As the majority states, it was the intent of Congress to
“freeze fees at the level as of November 15, 1991.” To determine
the particulars of that intent, I would restore “collected” as
the companion of “charged,” and respect the specificity of
“November 15, 1991.” A court should presume that every word has
some meaning, and avoid rendering any word nugatory. Tiger
Stadium Fan Club, Inc v Governor, 217 Mich App 439, 457; 553 NW2d
7. Accordingly, I would read “fee . . . that such State
collected or charged as of November 15, 1991” as fixing fee
levels by reference to what the state charged on, or had actually
collected by, November 15, 1991.
The statute does not refer to a “period” ending on November
15, but simply to that specific date. It does not refer only to
the fee structure in place at the specified time, but to fees
“collected or charged” at that time, identifying fees payable to
the state, or already paid to the state (for whatever the
reason), as establishing the level at which the fees are to be
frozen. The words “as of” in reference to a specific date
clearly refer to the status quo in place on that date. Thus, the
congressional intent to freeze fees at the rates “collected or
charged as of November 15, 1991” plainly recognizes for this
purpose both the rates actually charged, and those according to
which fees were actually collected, on that date.

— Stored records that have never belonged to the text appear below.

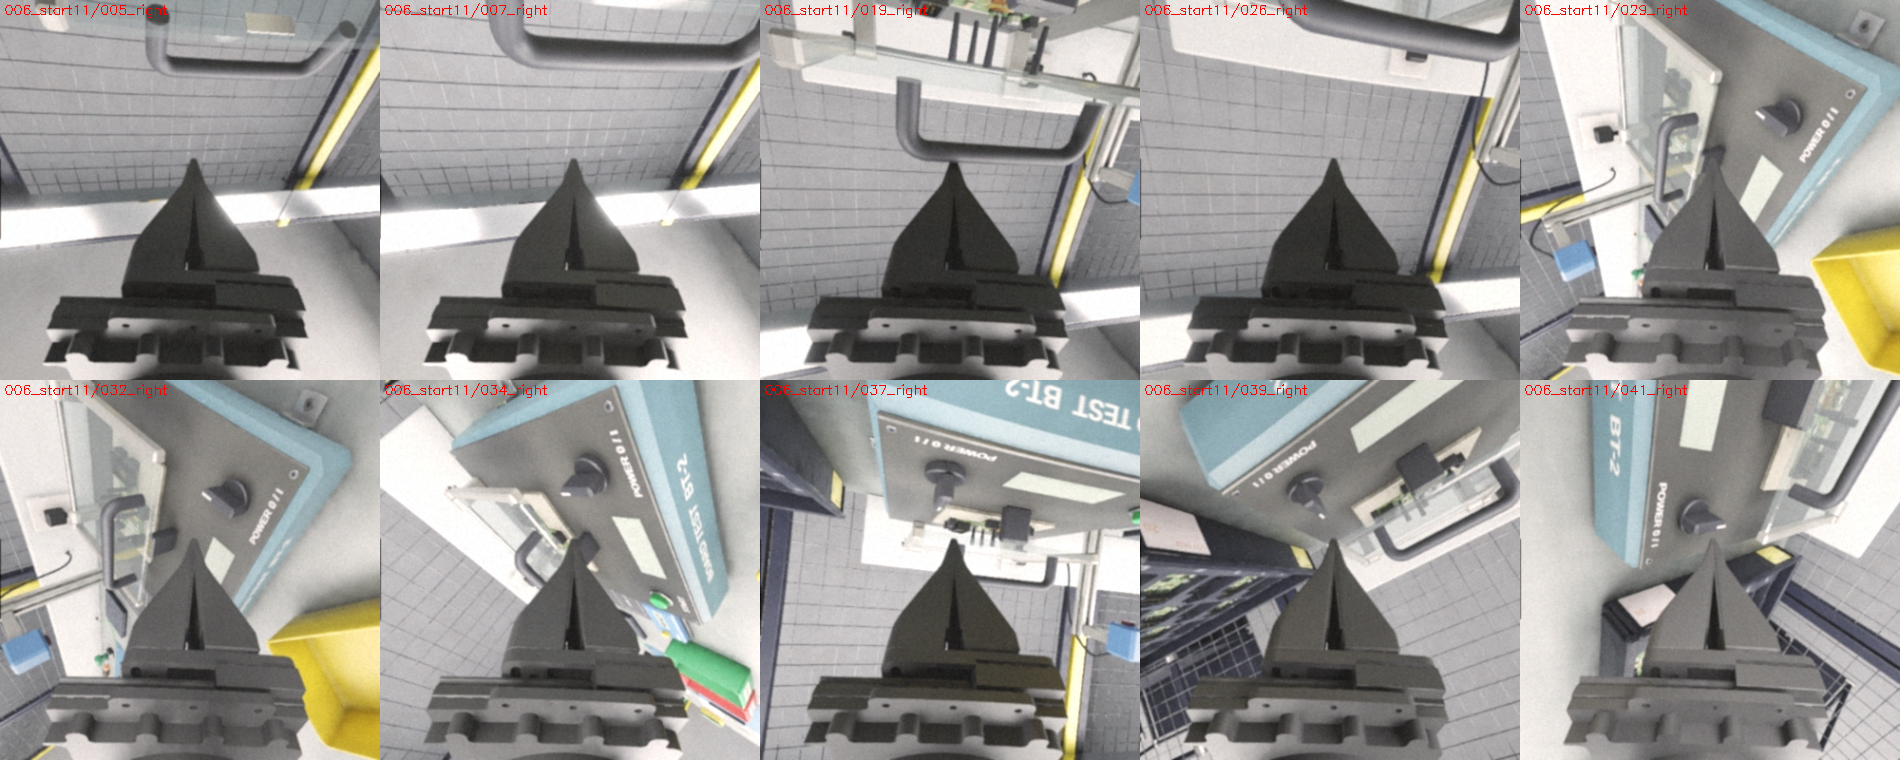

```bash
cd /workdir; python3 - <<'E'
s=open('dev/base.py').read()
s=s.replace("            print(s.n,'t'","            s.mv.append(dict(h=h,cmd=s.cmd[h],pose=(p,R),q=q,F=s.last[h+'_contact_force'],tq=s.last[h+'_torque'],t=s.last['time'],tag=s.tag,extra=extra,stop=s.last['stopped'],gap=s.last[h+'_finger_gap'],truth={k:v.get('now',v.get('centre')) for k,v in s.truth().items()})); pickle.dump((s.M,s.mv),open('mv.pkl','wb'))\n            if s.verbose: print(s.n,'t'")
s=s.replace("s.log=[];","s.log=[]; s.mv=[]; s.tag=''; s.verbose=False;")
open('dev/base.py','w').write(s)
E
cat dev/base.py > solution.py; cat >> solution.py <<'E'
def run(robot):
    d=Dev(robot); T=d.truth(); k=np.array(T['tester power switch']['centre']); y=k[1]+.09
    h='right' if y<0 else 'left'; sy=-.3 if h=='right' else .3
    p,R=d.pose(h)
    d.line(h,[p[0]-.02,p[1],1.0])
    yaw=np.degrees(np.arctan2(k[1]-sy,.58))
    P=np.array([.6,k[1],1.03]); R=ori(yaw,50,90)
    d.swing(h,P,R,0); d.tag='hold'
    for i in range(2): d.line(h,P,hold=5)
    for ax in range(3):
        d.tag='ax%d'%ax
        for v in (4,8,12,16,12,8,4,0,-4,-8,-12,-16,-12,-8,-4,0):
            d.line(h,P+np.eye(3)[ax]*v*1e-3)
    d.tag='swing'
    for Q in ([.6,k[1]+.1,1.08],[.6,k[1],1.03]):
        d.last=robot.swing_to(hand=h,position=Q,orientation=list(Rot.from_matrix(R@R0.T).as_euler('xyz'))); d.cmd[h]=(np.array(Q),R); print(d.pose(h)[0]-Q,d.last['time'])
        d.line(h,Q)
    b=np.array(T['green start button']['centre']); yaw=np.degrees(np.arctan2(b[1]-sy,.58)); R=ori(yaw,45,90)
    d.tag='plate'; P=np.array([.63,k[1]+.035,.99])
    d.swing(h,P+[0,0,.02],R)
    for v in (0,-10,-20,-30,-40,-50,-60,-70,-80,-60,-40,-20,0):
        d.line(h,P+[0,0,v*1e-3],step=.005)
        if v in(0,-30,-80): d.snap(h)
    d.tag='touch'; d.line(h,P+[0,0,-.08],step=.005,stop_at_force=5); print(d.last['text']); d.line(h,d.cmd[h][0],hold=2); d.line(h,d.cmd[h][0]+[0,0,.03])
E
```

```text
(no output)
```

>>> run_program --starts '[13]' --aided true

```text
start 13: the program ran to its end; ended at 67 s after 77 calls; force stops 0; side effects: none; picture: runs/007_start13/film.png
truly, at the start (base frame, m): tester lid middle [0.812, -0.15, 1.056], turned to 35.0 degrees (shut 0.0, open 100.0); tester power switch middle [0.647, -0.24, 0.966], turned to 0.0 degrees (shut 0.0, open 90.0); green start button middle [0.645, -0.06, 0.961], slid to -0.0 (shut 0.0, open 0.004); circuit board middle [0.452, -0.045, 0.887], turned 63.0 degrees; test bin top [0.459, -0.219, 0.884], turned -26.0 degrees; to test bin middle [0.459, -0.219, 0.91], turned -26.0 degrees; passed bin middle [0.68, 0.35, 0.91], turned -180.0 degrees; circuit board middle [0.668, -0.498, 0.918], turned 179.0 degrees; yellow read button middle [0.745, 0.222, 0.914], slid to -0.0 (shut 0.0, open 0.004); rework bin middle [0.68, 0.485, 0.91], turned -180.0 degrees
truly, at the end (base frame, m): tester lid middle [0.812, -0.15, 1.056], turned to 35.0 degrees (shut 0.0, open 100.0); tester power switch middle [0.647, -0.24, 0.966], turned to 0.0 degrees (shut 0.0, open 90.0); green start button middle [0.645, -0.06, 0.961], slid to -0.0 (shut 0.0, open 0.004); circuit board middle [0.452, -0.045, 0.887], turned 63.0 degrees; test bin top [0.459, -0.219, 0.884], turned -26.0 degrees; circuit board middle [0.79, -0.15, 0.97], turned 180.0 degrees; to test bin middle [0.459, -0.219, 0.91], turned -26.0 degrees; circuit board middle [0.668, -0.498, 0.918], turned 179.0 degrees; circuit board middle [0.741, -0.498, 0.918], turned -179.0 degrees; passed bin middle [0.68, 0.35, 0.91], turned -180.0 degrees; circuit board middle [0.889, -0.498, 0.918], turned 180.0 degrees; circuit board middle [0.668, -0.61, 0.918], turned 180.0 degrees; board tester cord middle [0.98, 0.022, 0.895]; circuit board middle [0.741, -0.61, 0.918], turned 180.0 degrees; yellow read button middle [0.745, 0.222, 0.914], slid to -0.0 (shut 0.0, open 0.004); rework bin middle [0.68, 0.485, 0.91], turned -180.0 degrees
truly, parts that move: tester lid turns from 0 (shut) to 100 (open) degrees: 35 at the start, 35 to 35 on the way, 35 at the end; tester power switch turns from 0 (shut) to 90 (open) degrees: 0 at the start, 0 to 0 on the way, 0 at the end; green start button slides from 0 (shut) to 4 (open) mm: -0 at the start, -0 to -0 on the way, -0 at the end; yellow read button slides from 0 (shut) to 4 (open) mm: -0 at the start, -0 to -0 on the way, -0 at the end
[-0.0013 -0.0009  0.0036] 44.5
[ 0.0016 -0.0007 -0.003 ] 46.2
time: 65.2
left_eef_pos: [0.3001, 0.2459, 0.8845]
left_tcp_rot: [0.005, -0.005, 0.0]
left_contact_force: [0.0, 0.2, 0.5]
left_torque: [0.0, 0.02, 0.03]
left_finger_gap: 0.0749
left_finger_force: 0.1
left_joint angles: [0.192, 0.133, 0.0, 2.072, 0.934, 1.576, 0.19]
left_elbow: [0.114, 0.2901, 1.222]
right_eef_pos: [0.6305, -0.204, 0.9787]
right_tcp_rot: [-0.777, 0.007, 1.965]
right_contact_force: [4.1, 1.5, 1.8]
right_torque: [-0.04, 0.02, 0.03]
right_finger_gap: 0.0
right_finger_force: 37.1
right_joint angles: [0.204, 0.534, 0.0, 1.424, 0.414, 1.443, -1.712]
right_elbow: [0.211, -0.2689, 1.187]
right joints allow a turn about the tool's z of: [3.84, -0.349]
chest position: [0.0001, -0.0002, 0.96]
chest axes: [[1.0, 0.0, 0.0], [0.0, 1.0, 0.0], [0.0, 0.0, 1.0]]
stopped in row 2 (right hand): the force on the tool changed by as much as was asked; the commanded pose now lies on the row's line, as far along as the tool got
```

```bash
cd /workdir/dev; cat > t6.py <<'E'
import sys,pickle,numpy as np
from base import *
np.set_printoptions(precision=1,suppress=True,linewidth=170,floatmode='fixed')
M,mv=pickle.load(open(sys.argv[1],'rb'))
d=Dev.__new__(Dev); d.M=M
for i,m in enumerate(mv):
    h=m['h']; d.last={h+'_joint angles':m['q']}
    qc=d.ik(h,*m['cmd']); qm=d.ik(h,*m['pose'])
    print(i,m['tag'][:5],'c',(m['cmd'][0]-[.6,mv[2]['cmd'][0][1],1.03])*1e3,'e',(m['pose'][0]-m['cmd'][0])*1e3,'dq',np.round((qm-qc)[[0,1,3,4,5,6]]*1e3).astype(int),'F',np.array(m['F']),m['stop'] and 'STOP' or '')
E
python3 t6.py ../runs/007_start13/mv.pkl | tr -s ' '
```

Accordingly, because the state had collected plaintiff’s
fees as envisioned for the 1992 registration year “as of November
15, 1991,” 49 USC 11506(c)(2)(B)(iv)(III), by its plain terms,
allows the state to continue to assess plaintiff’s fees according
to the new scheme under which plaintiff had tendered payment by
November 15, 1991.
At stake here is the state’s interest in collecting higher
fees from plaintiff in accordance with recent changes in the
state’s regulatory scheme, and plaintiff’s interest in avoiding
those fee increases and continuing to operate under the old
scheme. Each party argues that the other stands to receive a
windfall if the other’s interpretation of the statutory language
at issue is adopted. That statutes have the effect,
intentionally or not, of benefiting some and burdening others is
not a matter of dispute, and the ISTEA is no exception. Under
any interpretation of 49 USC 11506(c)(2)(B)(iv)(III), someone
will win and someone will lose. Although the state’s reading of
the statute to cause plaintiff to have to continue to pay much
higher fees simply because plaintiff chose to pay 1992 fees
before November 15, 1991, may seem a harsh result, the result is
equally harsh if the state is obliged to forego receiving the
higher revenues to which its own laws entitle it simply because
the federal statute articulated a date of late 1991 instead of
early 1992. For these reasons, I would avoid any concern for who
benefits, or who burdens, from 49 USC 11506(c)(2)(B)(iv)(III) and
simply give effect to its plain language.
Although I express no disagreement with the reasoning of
part V of the majority opinion, I do not join in that part
because it concerns the relief to which plaintiff is entitled,
where under my reading of the statute in question plaintiff is
not entitled to any relief. I concur with parts III, IV, and VI.